Limit scope of borrow (automagically)?

Hi

I made an attempt to use closures within a function for convenience but the borrow checker struck me down… Code example:

pub fn main() {
    let mut i: u32 = 0;
    let mut f = || {
        i += 1;
    };
    f();
    println!("i = {}", i); 
}

This fails because the closure borrow i for the lifetime of main(). What I imagined (with high hopes) would happen was:

pub fn main() {
    let mut i: u32 = 0;
    let mut f = || {
        i += 1;
    };
    // Borrow of i starts here with f() call
    f();
    // Borrow of i ends here

    // Safe to borrow again.
    println!("i = {}", i); 
}

Technically I don’t see any issues with this… Or?

What you want will be enabled by non-lexical lifetimes, whose stabilization is currently being worked on.

// The only addition:
#![feature(nll)]

pub fn main() {
    let mut i: u32 = 0;
    let mut f = || {
        i += 1;
    };
    f();
    println!("i = {}", i); 
}

Playground link

1 Like

Thanks for quick reply!! I knew nll was in the works and I’ve been waiting for it for a long time :slight_smile: I wasn’t sure though if this case would also be solved by that.

Awesome!

What’s the minimum nightly needed for this feature?

Even NLL is not so precise. The borrow still starts when the closure is created. The previous example has merely shown how NLL can reason about the "last use" of the mutable borrow.

#![feature(nll)]

pub fn main() {
    let mut i: u32 = 0;
    let mut f = || {
        i += 1;
    };
    println!("i = {}", i);
    f();
}
   Compiling playground v0.0.1 (file:///playground)
error[E0502]: cannot borrow `i` as immutable because it is also borrowed as mutable
 --> src/main.rs:8:24
  |
5 |     let mut f = || {
  |                 -- mutable borrow occurs here
6 |         i += 1;
  |         - previous borrow occurs due to use of `i` in closure
7 |     };
8 |     println!("i = {}", i);
  |                        ^ immutable borrow occurs here
9 |     f();
  |     - borrow later used here

That's hard to say. One could look for the first nightly that added the feature gate, but chances are it doesn't actually do anything in that version. It's a feature under active development.

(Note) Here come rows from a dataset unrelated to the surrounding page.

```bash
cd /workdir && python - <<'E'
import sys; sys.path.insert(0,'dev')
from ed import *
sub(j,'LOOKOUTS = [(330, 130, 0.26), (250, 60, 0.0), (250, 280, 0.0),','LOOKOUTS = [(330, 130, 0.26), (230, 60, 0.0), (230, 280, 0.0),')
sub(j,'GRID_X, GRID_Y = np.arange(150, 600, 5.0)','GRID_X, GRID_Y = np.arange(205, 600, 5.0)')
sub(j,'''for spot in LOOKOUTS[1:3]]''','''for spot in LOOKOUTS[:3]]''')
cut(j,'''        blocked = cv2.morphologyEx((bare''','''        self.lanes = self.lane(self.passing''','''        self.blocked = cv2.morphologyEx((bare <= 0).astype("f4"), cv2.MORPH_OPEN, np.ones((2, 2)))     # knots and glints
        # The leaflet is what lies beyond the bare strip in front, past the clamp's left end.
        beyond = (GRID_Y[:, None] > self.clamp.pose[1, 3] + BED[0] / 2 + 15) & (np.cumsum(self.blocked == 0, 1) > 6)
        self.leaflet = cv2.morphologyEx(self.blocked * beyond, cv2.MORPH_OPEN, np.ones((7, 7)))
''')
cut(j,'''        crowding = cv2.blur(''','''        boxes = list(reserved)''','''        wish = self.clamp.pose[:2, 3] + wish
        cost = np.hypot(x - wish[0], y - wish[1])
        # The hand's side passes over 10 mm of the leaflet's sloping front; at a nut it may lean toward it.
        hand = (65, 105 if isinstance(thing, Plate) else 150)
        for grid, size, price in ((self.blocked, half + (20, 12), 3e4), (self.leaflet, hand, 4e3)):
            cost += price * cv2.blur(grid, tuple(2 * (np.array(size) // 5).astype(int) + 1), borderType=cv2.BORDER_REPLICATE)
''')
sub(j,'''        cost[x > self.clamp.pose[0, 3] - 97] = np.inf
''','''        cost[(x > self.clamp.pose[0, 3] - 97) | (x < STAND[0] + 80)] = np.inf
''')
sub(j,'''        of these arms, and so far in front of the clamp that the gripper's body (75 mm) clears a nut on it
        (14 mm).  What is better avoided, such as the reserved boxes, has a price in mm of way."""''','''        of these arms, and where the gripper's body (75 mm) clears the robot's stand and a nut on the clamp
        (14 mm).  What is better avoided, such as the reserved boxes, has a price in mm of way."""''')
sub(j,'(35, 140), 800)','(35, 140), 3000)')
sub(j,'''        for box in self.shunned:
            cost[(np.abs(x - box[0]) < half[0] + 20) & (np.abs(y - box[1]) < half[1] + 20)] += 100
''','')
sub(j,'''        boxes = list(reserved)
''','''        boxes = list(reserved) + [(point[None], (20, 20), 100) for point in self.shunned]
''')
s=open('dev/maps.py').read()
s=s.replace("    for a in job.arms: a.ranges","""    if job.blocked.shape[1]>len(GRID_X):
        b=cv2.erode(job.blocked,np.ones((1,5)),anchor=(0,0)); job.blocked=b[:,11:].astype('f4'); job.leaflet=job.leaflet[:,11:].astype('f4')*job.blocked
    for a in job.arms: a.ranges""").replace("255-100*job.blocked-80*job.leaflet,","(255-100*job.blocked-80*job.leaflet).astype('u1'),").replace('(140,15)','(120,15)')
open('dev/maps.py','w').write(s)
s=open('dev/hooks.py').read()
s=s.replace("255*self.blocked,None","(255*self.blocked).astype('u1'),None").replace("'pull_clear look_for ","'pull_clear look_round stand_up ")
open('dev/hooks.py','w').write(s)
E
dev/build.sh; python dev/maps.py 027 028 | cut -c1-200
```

Maybe defmac can solve your problem. This crate provides a nice way to declare lambda-like macro. With macro, there’s no lifetime error as they’re not even exist on runtime :wink:

This is almost exactly an example in the closures section of the Rust Book, it can be done with regular lexical lifetimes:

fn main() {
    let mut i: u32 = 0;
    {
        let mut f = || {
            i += 1;
        };
        f();
    }
    println!("i = {}", i); 
}
1 Like

Be careful, I’ve experimented with NLL and found some ICEs using it. That’s why I’ve turned it back off again. So keep in mind that YMMV when using this unstable feature :slight_smile:

Could NLL theoretically allow this “macro-like” case, too? So that it treats all captured vars as only being borrowed for the duration of the closure call (if the closure doesn’t escape)? I think it would be useful to allow this (if possible) to reduce the need for many such small macros and make these kind of use cases more ergonomic.